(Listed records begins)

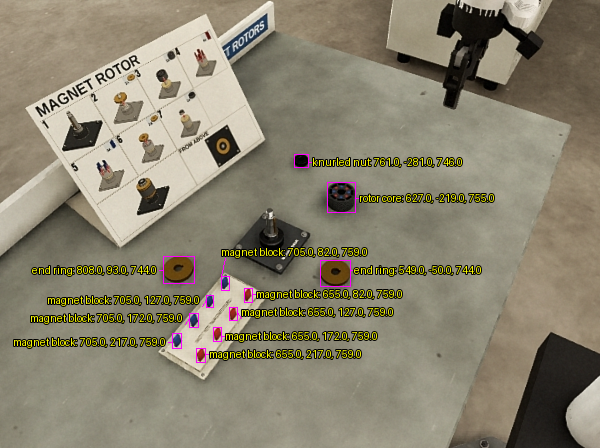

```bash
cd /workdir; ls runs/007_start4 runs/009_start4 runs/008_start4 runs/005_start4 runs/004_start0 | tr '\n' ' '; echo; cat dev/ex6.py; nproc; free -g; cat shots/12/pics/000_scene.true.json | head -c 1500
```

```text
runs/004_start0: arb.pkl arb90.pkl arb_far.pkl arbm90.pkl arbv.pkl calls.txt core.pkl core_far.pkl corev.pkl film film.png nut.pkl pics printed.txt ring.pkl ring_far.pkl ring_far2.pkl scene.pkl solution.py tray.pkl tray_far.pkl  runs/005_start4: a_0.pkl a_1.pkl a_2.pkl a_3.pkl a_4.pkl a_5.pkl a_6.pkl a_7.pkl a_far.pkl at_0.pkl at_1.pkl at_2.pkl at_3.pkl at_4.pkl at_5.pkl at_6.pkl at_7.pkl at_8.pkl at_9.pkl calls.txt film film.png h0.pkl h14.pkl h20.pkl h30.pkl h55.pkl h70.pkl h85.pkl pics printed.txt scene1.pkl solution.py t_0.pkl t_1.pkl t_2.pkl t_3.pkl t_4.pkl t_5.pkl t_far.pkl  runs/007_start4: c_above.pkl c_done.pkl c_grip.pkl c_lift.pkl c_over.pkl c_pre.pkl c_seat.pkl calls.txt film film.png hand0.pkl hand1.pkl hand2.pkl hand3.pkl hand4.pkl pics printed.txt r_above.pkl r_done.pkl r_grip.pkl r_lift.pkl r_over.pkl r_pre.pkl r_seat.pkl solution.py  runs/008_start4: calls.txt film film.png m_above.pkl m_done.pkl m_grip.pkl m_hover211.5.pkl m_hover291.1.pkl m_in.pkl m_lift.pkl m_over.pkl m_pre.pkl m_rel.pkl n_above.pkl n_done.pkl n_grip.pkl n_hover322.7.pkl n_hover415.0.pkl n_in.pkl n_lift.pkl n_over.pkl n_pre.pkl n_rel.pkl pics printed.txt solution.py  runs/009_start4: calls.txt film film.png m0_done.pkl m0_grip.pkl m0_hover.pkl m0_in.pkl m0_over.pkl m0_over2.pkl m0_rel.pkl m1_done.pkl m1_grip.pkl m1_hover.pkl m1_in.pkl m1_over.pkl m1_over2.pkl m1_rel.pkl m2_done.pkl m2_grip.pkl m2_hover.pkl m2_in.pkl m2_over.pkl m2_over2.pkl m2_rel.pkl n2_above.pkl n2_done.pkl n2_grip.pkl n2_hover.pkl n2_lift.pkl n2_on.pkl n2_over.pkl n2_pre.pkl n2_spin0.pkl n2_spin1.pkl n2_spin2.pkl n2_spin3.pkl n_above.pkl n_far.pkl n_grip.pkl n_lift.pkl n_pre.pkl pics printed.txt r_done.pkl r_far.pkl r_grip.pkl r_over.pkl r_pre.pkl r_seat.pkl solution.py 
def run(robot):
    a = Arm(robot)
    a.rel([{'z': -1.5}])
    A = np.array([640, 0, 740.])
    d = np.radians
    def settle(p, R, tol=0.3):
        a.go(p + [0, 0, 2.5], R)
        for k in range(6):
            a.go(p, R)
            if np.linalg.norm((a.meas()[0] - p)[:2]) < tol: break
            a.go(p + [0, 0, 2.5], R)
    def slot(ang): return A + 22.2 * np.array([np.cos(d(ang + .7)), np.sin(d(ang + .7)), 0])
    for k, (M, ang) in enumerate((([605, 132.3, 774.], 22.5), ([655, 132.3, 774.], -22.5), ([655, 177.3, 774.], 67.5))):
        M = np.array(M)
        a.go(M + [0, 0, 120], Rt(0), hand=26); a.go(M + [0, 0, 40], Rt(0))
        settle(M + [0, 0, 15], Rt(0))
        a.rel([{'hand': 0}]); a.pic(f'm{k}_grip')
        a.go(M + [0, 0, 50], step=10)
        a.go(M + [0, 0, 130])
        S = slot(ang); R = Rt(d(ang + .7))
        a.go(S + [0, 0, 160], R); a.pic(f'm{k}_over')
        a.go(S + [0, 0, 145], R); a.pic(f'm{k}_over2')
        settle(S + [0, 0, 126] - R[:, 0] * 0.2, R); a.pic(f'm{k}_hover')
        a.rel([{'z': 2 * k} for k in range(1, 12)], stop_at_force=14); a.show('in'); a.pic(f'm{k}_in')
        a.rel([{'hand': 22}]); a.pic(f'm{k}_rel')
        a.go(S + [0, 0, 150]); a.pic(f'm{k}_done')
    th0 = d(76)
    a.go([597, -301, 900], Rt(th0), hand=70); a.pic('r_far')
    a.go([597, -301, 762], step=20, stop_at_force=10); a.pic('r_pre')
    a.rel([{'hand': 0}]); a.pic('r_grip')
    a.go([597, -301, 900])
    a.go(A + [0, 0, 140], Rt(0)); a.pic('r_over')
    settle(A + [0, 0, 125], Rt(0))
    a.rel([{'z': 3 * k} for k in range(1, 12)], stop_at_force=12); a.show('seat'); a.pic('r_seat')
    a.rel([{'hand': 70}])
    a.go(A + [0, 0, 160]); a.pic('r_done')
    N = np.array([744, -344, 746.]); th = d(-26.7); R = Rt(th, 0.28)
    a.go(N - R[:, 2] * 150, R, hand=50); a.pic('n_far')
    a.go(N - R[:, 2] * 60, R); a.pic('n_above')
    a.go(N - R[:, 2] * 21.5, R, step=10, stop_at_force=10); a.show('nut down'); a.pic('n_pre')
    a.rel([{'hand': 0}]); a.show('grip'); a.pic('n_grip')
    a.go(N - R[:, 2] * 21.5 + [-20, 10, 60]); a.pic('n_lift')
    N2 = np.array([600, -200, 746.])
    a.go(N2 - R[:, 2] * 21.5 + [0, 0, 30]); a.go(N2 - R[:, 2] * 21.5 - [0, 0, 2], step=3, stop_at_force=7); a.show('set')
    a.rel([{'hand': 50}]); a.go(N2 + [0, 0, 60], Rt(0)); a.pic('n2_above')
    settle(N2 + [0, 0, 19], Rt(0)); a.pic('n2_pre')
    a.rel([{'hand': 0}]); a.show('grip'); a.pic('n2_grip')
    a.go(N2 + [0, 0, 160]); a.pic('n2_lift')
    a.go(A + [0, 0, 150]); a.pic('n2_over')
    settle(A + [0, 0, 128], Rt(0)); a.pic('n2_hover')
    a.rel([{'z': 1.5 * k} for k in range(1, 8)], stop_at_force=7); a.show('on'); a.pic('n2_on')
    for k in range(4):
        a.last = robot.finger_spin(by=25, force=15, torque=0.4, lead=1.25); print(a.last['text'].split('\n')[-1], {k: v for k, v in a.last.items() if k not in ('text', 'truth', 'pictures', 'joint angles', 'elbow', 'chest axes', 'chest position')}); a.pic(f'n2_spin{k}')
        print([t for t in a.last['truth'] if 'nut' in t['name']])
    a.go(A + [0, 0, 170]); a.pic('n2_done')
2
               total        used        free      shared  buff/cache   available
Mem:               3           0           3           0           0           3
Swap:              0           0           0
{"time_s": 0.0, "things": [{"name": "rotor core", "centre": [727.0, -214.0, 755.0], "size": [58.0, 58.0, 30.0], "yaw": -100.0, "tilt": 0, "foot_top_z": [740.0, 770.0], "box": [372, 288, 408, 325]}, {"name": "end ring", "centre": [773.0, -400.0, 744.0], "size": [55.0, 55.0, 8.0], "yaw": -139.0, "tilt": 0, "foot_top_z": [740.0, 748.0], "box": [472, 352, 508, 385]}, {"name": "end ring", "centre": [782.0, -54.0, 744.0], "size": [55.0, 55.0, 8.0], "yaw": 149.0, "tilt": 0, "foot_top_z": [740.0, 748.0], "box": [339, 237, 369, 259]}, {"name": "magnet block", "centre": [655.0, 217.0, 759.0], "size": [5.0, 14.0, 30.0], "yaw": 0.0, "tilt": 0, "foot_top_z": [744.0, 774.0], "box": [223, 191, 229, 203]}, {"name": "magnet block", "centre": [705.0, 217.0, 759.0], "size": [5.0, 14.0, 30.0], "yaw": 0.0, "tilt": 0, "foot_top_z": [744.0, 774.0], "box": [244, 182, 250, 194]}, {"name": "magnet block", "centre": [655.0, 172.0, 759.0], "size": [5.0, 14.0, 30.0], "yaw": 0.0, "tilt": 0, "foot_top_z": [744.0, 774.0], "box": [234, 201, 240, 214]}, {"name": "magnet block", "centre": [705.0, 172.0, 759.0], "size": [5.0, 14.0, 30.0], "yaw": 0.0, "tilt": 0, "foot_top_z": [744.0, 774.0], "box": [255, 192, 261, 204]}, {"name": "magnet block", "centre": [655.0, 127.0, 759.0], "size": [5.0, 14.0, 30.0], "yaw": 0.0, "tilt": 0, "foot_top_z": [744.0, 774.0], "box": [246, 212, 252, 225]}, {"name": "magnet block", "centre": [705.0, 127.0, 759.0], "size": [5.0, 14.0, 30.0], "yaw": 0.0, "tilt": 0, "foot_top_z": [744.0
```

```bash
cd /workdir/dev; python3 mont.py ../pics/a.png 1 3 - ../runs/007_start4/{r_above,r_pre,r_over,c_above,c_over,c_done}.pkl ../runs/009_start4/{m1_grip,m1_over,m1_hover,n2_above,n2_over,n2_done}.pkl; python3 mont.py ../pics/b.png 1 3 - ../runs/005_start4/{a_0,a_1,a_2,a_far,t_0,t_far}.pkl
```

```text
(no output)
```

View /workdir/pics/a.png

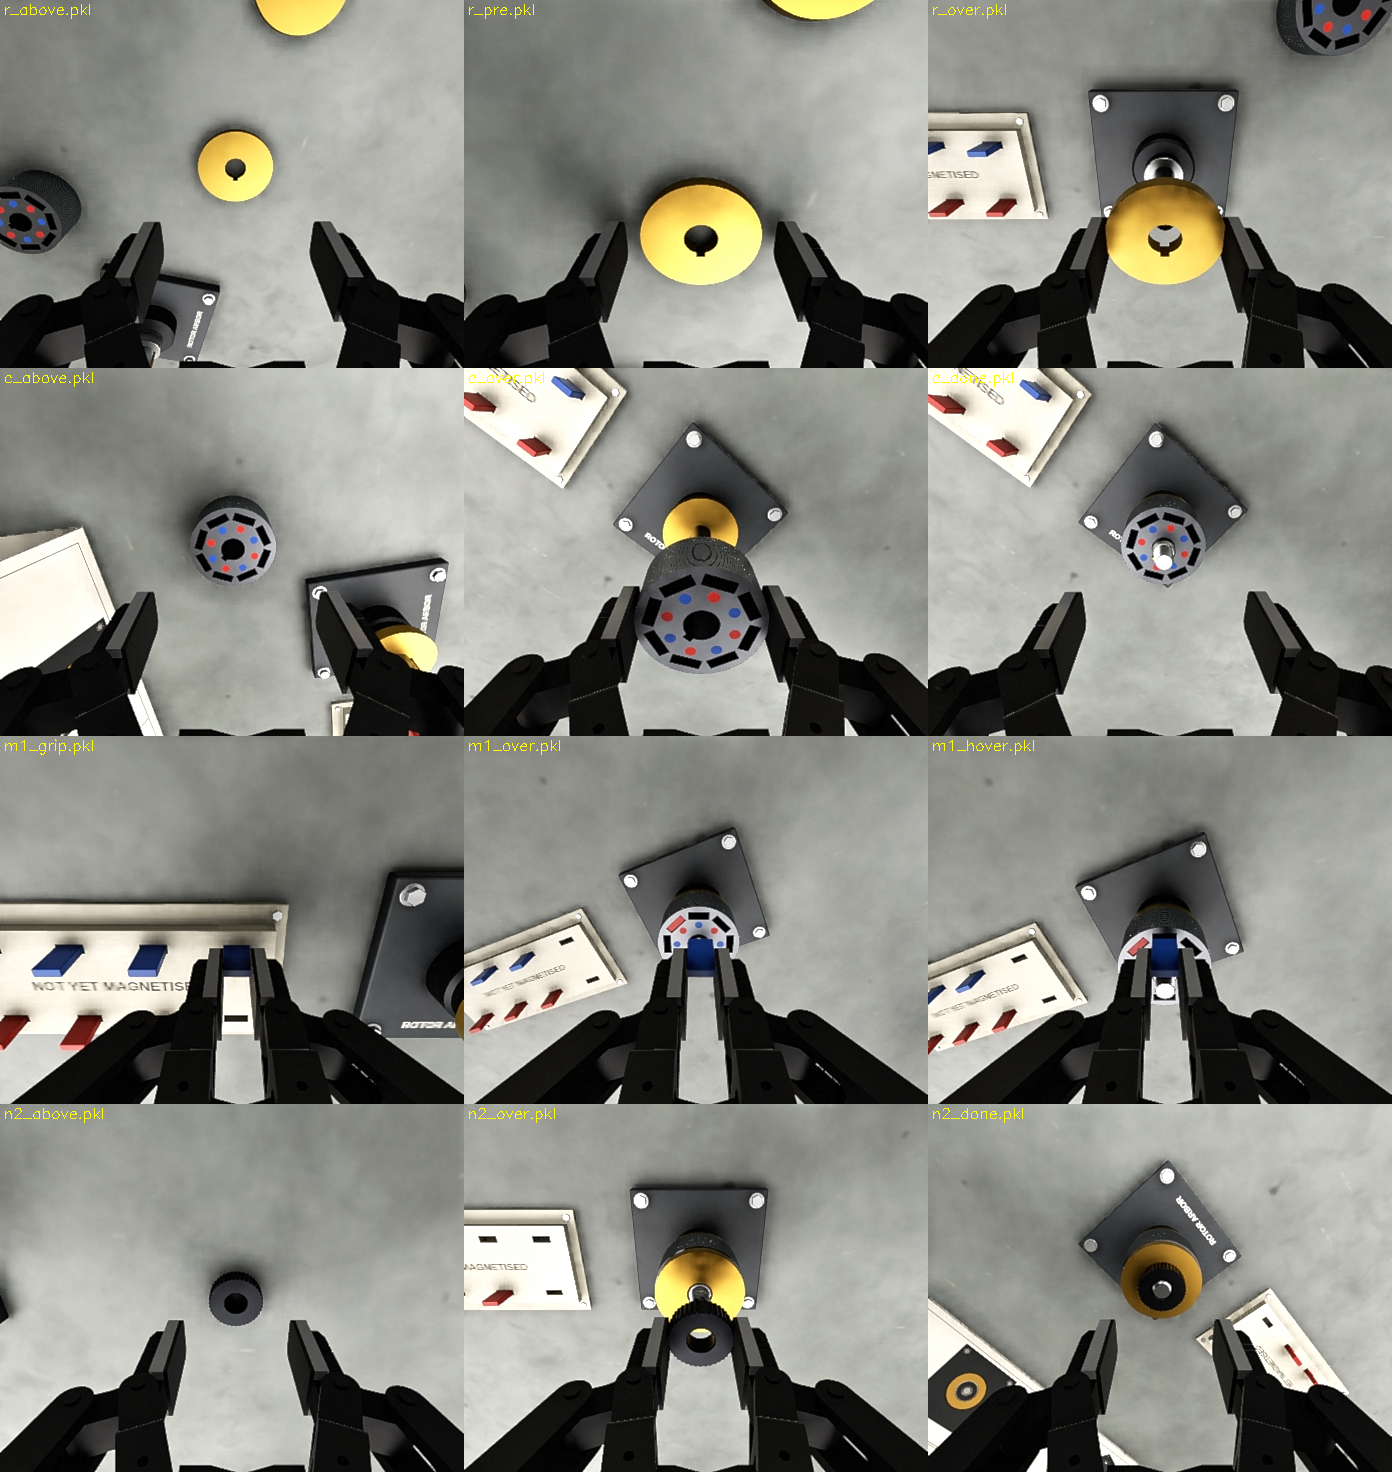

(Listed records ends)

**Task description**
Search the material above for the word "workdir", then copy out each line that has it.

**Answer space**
cd /workdir; ls runs/007_start4 runs/009_start4 runs/008_start4 runs/005_start4 runs/004_start0 | tr '\n' ' '; echo; cat dev/ex6.py; nproc; free -g; cat shots/12/pics/000_scene.true.json | head -c 1500
cd /workdir/dev; python3 mont.py ../pics/a.png 1 3 - ../runs/007_start4/{r_above,r_pre,r_over,c_above,c_over,c_done}.pkl ../runs/009_start4/{m1_grip,m1_over,m1_hover,n2_above,n2_over,n2_done}.pkl; python3 mont.py ../pics/b.png 1 3 - ../runs/005_start4/{a_0,a_1,a_2,a_far,t_0,t_far}.pkl
View /workdir/pics/a.png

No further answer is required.